If your datums are three orthogonal, flat surfaces, you can design a fixture with three real planes that make contact with your datum surfaces. The three planes shown in the ASME standard are real metal surfaces that you can measure from.
When you call up an outside diameter as datum, your point of measurement is the inside diameter of your fixture. You can visualize planes and axes, but these are imaginary. Reality is a hollow, round piece of metal. Since there is a clearance between the hollow, round piece of metal and your part, you usually need to call up the datum at MMC.
JHG
RE: Positional Tolerance and Datum Precedence
I agree you will not see the 'theoretical planes and lines' on the gaging or fixturing devices, but they are necessary evil,in the overall scheme.
RE: Positional Tolerance and Datum Precedence
RE: Positional Tolerance and Datum Precedence
RE: Positional Tolerance and Datum Precedence
This is a fundamental mental block with GD&T as per ASME Y14.5M-1994. You must immobilize the part. Your primary datum should be the best available fixturing feature of the part. This this case, it is probably the flat base of the part.
Your datums are fixturing points, not dimension bases. Of course, it is desirable to dimension from your datums, but not absolutely necessary.
JHG
RE: Positional Tolerance and Datum Precedence
Was the last statement a typo or just a slip. I believe that datums are the basis for dimensions within the realm of Y14.5. "Best as I recall"
RE: Positional Tolerance and Datum Precedence
My phrasing was not very good there.
It was suggested that the required datums were B and C. The logic of this is that these two datums are sufficient to locate the holes and slots. This is a logical point of view, and it was certainly my first impression when I started applying GD&T specs. to drawings. It is wrong.
The features must be located with respect to the specified datums. There is no absolute need for the dimension lines to emanate from the datums, although it is good practise.
JHG
RE: Positional Tolerance and Datum Precedence
RE: Positional Tolerance and Datum Precedence
Any way you could post the actual drawing in question?
RE: Positional Tolerance and Datum Precedence
Chris
Systems Analyst, I.S.
SolidWorks 06 4.1/PDMWorks 06
AutoCAD 06
ctopher's home (updated 10-27-06)
RE: Positional Tolerance and Datum Precedence
For example, if the holes at the bottom of this thing are specified as a pitch circle, there is no explicit link to the datums. They can be inspected from the datums, which is what matters.
JHG
RE: Positional Tolerance and Datum Precedence
Not sure I follow you.
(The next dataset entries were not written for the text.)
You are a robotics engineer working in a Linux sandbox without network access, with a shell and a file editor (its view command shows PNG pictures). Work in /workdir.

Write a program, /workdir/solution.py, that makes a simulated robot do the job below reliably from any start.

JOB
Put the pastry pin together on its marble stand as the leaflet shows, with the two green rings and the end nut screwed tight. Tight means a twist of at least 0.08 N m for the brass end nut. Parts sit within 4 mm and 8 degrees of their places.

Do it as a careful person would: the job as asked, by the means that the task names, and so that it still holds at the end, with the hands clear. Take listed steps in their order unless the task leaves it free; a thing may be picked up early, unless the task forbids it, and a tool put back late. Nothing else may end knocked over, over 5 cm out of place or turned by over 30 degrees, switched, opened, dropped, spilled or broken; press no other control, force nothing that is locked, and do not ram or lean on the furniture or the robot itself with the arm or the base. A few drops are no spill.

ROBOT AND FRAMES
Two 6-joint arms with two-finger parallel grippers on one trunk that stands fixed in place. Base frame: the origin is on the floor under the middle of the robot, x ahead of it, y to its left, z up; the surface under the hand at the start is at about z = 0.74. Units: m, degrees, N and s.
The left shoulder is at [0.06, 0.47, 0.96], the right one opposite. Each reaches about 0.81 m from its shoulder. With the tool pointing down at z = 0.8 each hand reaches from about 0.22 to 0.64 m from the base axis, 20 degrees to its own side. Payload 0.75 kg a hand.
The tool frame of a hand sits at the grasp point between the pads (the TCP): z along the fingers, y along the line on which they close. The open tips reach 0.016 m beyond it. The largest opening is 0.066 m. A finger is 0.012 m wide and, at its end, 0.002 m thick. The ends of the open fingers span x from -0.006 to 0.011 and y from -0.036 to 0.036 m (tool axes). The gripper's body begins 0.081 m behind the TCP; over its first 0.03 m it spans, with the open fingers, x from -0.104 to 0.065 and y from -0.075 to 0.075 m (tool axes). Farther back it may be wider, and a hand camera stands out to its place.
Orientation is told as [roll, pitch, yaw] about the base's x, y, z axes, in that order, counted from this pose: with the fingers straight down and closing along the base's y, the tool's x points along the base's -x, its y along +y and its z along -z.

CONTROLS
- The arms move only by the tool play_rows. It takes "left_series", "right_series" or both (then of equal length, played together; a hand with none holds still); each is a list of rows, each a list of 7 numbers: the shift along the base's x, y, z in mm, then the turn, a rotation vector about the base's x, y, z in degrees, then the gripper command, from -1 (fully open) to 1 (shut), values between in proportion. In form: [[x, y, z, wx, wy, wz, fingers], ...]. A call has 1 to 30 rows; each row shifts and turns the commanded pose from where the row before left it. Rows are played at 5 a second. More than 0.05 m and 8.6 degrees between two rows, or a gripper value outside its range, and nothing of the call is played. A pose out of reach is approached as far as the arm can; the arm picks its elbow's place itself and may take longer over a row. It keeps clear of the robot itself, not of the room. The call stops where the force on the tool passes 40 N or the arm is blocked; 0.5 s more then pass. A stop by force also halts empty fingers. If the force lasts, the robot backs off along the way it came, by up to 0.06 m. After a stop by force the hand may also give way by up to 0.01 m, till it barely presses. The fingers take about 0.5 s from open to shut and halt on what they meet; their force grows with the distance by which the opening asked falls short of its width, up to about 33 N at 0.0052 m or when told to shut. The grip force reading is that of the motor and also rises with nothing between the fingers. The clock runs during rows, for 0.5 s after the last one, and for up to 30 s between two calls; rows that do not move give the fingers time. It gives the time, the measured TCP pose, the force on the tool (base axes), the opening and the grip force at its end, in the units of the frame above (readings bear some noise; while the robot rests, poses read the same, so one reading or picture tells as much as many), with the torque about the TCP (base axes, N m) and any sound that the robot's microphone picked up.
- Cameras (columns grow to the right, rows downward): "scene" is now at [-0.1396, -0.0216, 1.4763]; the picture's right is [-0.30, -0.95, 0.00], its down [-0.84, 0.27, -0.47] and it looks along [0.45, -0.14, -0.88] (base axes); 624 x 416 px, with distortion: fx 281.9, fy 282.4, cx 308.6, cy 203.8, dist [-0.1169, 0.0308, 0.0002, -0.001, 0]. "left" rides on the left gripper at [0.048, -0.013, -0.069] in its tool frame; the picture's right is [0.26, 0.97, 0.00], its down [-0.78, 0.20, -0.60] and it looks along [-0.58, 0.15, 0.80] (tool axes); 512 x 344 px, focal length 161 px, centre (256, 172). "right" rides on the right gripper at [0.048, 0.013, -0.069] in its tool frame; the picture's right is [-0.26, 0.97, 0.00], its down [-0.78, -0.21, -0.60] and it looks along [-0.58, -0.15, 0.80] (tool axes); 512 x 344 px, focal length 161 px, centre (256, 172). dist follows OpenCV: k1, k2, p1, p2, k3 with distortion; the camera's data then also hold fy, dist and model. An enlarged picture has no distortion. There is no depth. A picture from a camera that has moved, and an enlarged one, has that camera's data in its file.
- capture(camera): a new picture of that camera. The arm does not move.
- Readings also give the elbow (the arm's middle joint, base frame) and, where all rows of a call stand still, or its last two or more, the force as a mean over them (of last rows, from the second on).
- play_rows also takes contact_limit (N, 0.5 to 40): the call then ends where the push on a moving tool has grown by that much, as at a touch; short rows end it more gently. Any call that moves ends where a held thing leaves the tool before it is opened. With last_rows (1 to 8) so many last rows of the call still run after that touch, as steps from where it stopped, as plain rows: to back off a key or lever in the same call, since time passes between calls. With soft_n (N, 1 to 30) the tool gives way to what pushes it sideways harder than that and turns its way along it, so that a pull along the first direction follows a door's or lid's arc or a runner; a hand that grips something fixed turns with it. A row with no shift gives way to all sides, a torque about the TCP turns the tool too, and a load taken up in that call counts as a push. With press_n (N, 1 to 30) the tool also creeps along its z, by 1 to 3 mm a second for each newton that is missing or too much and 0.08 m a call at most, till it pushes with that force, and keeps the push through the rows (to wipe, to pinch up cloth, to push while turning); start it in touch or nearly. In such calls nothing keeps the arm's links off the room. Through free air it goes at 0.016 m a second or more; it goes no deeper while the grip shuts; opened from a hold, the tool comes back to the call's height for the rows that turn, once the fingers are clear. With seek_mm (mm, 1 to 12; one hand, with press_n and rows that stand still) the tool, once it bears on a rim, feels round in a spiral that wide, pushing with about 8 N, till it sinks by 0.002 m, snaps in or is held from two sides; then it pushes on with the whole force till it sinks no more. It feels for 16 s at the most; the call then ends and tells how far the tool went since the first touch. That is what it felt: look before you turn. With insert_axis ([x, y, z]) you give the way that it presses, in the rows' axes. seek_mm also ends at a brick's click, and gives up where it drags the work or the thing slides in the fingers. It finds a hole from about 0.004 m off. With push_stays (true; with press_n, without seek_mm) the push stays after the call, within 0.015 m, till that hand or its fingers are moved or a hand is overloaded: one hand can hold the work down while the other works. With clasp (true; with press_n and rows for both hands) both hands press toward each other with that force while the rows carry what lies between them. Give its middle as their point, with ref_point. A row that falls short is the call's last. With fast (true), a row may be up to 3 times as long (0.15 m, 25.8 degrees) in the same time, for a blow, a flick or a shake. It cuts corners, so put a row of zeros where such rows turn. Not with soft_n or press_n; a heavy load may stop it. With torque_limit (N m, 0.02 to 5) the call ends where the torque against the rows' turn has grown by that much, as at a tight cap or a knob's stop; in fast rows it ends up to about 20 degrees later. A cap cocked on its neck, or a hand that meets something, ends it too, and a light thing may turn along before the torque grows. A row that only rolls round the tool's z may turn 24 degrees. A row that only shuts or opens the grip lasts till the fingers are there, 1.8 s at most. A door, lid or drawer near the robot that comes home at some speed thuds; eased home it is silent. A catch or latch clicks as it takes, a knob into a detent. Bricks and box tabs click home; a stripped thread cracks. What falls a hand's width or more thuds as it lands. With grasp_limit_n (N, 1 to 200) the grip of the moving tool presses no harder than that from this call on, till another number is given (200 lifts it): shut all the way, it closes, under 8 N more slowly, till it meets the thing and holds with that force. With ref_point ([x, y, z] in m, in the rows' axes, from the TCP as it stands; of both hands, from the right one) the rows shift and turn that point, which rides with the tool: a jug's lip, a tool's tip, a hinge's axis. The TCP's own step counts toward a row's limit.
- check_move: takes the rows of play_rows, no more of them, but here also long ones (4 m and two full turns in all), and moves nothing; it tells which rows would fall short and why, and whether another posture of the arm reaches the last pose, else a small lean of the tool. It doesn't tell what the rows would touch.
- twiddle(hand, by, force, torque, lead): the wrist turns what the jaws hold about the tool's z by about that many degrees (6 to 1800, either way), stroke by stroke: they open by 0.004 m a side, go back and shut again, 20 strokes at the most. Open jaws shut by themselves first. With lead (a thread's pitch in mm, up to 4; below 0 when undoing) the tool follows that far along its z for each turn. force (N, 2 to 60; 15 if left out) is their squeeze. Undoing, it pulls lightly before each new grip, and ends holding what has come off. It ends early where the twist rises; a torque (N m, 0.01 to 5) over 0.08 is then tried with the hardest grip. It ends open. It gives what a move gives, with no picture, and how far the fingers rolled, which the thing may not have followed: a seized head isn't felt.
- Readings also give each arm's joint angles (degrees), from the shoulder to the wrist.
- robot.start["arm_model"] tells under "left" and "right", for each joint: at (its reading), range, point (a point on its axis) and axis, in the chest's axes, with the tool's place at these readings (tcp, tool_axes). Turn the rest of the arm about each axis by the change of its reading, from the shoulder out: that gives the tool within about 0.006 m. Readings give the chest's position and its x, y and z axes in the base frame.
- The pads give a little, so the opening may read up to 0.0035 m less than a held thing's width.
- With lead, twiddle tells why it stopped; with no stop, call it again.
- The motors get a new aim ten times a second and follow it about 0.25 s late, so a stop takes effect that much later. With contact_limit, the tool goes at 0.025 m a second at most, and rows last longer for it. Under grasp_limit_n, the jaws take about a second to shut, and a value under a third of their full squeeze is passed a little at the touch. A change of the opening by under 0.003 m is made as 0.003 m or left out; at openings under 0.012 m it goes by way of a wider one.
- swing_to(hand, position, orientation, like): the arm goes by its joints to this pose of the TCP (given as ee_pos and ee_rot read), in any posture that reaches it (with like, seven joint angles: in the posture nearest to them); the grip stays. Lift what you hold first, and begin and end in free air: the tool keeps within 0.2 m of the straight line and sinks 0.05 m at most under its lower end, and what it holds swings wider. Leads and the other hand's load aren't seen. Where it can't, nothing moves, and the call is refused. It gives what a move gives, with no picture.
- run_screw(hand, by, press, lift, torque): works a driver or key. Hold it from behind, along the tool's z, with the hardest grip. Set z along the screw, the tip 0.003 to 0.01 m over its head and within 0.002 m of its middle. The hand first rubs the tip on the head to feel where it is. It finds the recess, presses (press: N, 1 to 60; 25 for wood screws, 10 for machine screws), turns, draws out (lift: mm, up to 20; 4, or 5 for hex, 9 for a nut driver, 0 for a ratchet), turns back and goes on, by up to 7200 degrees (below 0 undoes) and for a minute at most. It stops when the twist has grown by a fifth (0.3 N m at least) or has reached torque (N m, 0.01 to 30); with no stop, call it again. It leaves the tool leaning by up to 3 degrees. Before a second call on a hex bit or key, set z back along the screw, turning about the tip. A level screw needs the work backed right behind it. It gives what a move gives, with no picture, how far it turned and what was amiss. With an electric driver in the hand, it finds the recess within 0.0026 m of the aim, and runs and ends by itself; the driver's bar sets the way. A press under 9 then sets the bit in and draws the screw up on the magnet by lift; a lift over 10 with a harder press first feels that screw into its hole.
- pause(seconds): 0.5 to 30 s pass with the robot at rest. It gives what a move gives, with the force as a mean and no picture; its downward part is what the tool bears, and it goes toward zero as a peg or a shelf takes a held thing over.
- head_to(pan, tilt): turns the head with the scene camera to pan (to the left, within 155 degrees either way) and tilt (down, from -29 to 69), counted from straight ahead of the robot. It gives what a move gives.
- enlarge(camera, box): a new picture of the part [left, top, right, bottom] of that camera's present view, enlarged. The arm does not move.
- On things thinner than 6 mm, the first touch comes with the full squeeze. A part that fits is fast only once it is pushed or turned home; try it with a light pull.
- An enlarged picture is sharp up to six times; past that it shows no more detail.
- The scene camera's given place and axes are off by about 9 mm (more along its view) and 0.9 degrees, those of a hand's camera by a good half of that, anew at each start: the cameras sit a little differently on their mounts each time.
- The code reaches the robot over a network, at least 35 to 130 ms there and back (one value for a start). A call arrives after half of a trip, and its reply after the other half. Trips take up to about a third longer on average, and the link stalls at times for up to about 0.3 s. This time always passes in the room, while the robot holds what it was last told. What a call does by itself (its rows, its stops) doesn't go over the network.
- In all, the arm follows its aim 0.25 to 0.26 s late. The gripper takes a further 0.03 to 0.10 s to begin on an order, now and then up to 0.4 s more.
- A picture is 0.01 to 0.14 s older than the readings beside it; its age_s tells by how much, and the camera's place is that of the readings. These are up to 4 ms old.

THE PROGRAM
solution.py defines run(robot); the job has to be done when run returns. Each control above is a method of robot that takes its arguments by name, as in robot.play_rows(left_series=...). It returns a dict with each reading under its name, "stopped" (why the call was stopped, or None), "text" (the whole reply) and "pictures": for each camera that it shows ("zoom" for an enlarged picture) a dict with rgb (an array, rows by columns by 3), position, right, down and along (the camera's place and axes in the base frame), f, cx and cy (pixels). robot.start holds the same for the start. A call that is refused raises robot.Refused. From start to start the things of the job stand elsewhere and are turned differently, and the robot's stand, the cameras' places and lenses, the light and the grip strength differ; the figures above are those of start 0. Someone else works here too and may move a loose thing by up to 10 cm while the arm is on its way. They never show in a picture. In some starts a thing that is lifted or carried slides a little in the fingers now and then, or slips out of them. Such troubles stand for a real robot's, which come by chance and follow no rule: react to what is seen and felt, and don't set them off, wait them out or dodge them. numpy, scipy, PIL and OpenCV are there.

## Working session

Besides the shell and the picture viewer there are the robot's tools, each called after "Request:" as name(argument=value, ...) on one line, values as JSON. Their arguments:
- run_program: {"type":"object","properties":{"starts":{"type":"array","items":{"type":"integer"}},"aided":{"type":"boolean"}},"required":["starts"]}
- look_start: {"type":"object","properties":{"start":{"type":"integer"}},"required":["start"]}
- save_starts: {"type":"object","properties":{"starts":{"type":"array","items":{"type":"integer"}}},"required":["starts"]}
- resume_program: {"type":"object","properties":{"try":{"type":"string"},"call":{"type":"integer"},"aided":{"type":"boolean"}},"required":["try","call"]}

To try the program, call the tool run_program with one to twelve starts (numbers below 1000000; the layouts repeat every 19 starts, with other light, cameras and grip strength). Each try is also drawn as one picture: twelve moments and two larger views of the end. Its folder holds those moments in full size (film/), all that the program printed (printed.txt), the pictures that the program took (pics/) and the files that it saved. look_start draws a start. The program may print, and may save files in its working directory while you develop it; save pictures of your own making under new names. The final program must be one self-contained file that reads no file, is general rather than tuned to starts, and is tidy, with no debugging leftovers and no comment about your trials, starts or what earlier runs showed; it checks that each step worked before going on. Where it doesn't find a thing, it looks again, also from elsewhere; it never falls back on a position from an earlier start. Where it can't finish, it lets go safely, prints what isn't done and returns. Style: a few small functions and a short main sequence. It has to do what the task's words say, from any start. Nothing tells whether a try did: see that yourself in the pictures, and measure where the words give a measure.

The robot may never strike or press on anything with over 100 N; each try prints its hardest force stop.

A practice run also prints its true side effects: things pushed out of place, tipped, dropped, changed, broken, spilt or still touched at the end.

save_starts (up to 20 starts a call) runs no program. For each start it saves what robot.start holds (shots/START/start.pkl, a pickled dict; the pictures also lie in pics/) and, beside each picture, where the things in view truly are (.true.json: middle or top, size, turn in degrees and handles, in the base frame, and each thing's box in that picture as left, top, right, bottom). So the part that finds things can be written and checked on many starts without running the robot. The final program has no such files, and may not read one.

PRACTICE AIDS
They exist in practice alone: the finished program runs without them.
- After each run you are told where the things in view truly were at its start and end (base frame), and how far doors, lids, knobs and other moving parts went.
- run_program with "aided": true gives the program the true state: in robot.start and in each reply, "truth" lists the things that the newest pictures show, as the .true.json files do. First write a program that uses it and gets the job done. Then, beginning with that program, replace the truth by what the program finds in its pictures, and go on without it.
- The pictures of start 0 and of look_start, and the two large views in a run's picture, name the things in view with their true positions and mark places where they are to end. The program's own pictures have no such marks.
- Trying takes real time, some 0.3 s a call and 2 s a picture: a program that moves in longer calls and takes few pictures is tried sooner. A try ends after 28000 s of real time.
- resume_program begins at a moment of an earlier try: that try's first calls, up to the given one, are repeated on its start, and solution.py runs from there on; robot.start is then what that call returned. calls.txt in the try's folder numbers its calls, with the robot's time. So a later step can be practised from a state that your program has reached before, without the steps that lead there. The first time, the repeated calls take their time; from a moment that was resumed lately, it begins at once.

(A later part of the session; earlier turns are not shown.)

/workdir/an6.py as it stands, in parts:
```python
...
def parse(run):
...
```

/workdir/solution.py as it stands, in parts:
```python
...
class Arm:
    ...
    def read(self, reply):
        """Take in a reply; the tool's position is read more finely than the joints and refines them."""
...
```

The axis of the holes are aligned with the cylinder axis, as I am envisioning the part, and presumably, like a pipe flange, the holes are intended to be symmetric with the axis of the cylinder. Fixturing on the flat surface does you absolutely no good for inspection, since it may or may not be perpendicular to the axis of the cylinder. Also, if the holes are blind, you'll not be able to see, much less inspect/indicate to the holes if the datum A plane is lying at rest on a granite surface plate.
I think, after re-reading, I follow you: it's not up to the inspector to pick the datums, it's up to him to follow the drawing, and use the order of precedence stated on the print. Agreed. But I will continue to design my flanges referencing the cylinder axis as a primary datum; it's my part, make it my way! :)
RE: Positional Tolerance and Datum Precedence
RE: Positional Tolerance and Datum Precedence
In your statement previous about the pitch circle. What is the pitch circle related to? What Standard are you currently using for GD and T interpretation?
Do you have access to either ANSI or ASME Y14.5?
Is there perhaps a company Standard that applies to your drawings?